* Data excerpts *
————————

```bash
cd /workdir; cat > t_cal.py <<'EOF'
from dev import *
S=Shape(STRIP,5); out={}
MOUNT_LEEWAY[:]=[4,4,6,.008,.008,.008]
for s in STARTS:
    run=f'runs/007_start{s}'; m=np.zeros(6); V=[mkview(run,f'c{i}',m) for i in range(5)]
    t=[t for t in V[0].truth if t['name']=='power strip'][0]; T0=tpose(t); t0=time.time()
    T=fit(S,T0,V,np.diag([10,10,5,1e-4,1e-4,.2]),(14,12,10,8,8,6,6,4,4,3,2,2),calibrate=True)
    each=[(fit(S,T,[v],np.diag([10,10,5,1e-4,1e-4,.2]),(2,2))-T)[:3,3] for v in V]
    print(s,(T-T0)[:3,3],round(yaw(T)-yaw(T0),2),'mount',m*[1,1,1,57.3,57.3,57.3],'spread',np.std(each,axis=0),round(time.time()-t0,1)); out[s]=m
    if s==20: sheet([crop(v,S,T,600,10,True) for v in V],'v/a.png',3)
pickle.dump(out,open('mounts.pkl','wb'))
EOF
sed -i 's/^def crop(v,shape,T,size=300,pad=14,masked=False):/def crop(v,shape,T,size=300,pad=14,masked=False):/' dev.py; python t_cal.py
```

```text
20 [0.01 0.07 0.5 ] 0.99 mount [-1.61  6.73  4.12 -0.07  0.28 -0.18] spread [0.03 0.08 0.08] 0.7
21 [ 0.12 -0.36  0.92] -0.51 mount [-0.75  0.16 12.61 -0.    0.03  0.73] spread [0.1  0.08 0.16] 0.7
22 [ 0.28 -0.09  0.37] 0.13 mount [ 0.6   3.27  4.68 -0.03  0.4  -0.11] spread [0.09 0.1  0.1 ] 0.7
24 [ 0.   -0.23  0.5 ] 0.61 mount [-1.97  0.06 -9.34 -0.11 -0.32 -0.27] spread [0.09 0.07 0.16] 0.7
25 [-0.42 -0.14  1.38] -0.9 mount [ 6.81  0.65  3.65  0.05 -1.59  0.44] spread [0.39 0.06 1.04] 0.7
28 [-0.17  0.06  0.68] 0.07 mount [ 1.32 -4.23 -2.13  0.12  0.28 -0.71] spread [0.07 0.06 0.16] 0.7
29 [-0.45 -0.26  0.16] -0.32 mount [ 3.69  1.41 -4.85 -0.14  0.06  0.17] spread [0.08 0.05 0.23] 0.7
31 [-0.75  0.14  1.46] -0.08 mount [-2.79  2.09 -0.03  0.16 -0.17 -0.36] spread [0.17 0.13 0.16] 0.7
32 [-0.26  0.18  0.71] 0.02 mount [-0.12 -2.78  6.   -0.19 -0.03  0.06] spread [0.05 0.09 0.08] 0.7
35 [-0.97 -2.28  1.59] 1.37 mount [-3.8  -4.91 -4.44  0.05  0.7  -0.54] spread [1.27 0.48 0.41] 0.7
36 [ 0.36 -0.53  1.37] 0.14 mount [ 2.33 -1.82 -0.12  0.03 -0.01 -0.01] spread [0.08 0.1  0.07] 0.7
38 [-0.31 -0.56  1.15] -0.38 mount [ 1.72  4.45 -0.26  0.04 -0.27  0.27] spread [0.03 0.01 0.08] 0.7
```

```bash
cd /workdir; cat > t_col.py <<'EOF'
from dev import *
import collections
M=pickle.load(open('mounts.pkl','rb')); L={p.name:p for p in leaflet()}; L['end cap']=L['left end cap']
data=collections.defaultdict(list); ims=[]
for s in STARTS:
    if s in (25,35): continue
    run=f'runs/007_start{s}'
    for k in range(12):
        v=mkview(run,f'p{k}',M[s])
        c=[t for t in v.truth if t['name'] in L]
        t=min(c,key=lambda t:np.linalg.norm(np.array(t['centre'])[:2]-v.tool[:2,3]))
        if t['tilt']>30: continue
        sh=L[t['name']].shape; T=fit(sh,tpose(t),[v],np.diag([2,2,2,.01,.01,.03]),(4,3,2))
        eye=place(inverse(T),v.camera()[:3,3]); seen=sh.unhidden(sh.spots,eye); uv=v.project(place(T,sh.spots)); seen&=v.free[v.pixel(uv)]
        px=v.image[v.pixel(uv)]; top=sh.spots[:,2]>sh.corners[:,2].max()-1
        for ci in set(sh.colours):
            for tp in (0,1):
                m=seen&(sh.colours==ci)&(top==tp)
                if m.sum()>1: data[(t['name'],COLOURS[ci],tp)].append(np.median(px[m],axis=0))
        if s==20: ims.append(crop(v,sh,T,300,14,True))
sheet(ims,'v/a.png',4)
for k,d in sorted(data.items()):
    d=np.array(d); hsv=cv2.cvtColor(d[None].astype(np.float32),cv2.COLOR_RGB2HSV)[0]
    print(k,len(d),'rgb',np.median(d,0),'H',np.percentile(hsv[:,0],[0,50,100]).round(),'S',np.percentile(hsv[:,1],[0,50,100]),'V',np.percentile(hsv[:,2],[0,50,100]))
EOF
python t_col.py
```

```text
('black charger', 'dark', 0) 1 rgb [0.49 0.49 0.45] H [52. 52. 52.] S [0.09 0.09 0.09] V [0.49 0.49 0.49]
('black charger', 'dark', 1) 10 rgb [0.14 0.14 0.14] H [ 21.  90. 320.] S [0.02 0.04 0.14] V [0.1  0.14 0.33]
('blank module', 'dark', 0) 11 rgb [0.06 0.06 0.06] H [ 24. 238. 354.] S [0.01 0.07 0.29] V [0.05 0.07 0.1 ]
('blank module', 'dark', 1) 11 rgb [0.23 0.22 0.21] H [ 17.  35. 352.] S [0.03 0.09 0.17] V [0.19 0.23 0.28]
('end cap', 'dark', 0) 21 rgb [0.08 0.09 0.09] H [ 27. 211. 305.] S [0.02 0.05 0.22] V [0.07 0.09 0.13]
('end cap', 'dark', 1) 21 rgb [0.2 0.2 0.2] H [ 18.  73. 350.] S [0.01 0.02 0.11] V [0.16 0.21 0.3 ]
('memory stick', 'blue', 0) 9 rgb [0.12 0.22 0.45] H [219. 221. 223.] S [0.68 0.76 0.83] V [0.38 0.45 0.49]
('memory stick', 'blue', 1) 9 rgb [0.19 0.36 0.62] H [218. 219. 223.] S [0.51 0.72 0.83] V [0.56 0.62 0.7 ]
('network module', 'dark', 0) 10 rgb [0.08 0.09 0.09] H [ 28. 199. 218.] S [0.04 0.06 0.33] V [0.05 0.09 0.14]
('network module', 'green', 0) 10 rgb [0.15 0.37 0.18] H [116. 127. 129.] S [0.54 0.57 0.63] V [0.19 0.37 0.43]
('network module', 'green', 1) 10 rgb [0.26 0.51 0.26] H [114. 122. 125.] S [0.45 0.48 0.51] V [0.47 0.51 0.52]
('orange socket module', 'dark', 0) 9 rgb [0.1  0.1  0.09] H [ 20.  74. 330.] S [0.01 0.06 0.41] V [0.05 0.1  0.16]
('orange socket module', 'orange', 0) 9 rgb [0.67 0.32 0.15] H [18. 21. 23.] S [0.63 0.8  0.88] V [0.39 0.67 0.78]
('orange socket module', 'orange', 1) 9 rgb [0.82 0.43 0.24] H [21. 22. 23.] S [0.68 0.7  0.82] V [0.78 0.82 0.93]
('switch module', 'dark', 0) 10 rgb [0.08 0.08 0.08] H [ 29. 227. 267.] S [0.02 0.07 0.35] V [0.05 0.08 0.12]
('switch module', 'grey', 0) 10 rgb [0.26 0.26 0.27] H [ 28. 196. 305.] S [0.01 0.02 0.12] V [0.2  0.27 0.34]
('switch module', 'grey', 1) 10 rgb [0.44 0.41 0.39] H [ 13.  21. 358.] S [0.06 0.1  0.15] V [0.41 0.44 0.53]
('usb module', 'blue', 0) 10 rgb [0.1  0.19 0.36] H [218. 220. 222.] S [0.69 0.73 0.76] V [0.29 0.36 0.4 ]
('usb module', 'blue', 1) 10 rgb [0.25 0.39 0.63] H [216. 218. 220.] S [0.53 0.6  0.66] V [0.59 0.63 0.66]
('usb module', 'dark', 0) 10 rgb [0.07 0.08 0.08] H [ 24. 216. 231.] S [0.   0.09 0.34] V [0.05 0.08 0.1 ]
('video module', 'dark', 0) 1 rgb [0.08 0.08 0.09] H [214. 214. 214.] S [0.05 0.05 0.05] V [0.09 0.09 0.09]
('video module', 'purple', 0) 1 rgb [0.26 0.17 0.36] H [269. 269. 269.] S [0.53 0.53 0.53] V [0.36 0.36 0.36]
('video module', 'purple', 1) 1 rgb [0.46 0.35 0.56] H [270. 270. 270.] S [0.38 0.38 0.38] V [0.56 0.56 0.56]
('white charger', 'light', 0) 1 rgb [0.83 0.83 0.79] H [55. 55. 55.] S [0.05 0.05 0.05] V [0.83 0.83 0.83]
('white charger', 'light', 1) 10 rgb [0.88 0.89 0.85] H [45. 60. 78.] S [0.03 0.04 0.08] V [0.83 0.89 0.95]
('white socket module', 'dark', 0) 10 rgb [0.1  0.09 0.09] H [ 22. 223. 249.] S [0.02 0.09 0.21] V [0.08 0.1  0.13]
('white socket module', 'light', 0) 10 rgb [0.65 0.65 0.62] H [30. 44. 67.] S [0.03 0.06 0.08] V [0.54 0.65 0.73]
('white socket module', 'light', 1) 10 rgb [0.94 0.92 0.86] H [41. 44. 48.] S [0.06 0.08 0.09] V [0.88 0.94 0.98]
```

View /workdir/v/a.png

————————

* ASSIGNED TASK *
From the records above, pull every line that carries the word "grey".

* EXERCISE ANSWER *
('switch module', 'grey', 0) 10 rgb [0.26 0.26 0.27] H [ 28. 196. 305.] S [0.01 0.02 0.12] V [0.2  0.27 0.34]
('switch module', 'grey', 1) 10 rgb [0.44 0.41 0.39] H [ 13.  21. 358.] S [0.06 0.1  0.15] V [0.41 0.44 0.53]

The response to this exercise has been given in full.